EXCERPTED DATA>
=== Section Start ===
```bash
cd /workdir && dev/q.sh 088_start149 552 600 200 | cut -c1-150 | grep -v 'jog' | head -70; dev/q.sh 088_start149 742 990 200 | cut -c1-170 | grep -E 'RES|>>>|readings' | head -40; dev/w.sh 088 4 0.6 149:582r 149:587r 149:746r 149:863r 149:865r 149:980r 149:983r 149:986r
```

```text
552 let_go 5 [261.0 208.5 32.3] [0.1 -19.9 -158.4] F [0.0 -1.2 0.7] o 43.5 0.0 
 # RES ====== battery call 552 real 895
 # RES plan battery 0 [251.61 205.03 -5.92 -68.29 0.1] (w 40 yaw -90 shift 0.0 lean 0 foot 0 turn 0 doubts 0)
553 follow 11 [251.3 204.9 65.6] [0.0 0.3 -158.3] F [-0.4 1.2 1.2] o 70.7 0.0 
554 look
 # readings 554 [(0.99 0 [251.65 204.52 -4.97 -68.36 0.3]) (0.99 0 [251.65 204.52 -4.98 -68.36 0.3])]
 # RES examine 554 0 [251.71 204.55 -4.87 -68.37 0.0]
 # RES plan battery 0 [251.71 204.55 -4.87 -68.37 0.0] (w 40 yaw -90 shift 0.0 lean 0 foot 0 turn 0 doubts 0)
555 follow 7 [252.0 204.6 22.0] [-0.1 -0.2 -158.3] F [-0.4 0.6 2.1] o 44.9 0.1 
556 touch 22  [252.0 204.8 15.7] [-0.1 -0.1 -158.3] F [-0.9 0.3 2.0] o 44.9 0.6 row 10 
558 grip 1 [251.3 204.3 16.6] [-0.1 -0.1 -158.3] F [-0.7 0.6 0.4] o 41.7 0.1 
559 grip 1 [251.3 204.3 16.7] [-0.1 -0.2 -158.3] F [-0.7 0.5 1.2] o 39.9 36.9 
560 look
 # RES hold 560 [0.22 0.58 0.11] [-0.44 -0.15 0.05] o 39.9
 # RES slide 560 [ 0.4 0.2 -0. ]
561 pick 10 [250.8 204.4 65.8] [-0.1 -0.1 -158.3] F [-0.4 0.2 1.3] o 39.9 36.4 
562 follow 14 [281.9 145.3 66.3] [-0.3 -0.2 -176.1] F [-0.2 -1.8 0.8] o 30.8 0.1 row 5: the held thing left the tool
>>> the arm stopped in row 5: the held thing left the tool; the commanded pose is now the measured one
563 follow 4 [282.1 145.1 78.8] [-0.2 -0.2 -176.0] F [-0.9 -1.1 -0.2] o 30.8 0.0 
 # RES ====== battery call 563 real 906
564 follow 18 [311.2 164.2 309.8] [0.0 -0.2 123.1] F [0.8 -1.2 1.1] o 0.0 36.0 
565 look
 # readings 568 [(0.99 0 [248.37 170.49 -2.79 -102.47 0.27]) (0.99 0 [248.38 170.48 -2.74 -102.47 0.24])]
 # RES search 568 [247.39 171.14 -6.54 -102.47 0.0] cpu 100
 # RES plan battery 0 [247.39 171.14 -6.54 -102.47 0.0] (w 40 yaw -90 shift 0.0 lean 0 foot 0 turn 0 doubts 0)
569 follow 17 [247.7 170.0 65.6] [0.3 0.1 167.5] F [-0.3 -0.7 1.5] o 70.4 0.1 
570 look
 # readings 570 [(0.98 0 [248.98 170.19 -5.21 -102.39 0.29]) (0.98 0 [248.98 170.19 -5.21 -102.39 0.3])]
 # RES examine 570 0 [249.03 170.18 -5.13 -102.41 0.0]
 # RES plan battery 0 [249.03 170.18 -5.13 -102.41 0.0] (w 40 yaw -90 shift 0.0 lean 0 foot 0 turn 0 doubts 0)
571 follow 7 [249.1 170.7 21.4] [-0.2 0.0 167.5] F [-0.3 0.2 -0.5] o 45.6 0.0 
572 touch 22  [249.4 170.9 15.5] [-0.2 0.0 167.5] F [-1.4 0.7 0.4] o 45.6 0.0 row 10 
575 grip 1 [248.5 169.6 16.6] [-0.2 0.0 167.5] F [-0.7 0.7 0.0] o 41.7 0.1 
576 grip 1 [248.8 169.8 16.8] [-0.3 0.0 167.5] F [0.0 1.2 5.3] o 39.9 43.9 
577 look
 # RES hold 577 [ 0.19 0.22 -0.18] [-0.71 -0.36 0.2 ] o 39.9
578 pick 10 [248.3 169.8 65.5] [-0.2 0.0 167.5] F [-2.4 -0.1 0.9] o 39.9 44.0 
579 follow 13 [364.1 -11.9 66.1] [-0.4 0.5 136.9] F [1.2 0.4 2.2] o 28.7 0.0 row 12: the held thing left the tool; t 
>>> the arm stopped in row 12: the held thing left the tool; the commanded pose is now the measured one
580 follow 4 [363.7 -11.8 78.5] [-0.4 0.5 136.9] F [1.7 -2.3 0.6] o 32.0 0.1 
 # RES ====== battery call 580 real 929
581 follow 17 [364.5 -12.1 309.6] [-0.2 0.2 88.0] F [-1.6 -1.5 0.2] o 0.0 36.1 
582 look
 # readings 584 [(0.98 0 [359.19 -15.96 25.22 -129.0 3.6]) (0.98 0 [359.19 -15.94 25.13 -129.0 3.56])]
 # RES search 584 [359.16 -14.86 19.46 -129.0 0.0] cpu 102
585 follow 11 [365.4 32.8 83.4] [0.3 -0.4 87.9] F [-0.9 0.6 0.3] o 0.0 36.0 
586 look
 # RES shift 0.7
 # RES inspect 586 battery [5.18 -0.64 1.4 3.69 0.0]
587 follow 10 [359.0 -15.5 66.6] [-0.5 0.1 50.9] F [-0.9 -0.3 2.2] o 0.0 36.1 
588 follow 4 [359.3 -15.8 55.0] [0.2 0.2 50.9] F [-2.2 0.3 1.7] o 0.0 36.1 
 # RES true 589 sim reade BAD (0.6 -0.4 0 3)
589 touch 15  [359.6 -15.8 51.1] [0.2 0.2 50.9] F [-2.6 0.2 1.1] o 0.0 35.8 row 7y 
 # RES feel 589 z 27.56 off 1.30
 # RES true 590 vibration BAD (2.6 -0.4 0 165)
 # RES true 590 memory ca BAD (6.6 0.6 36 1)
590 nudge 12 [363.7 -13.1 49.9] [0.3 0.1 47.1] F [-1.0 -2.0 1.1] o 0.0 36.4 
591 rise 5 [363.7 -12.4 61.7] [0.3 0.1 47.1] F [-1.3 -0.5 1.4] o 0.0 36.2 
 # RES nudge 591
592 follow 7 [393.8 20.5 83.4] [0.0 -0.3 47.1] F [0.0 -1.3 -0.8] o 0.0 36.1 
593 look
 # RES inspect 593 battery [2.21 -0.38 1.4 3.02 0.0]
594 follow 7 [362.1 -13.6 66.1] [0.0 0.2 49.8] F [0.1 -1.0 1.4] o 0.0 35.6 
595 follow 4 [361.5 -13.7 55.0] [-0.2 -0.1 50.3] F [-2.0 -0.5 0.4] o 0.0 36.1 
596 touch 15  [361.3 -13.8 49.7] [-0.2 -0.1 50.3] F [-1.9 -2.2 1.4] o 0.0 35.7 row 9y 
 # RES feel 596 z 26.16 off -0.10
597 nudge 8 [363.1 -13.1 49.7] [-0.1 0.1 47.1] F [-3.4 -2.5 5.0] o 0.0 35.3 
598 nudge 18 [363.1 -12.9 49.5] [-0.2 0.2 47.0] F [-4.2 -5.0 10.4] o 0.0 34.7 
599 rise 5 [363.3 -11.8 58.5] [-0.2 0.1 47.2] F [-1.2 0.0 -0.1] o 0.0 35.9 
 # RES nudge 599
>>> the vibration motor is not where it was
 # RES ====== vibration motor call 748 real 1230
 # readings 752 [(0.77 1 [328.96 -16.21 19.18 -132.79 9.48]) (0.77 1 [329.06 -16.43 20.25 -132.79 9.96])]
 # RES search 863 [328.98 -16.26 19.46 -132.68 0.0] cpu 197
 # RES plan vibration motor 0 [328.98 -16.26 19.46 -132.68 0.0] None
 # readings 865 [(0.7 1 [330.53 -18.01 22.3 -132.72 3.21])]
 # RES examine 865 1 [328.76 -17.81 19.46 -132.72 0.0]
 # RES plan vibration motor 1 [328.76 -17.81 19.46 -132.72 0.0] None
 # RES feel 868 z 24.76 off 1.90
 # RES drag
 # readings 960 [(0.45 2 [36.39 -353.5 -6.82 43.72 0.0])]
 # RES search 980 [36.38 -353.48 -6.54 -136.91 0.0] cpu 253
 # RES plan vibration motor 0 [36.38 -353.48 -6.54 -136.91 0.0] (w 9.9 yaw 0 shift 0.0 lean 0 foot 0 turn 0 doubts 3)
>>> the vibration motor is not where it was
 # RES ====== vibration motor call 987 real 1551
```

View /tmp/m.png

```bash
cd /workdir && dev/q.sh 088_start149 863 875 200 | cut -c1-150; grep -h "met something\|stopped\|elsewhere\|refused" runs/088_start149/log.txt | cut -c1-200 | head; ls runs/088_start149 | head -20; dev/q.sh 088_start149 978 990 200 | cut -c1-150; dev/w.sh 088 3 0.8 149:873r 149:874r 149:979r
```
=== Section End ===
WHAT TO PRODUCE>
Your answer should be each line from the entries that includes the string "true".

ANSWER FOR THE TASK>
 # RES true 589 sim reade BAD (0.6 -0.4 0 3)
 # RES true 590 vibration BAD (2.6 -0.4 0 165)
 # RES true 590 memory ca BAD (6.6 0.6 36 1)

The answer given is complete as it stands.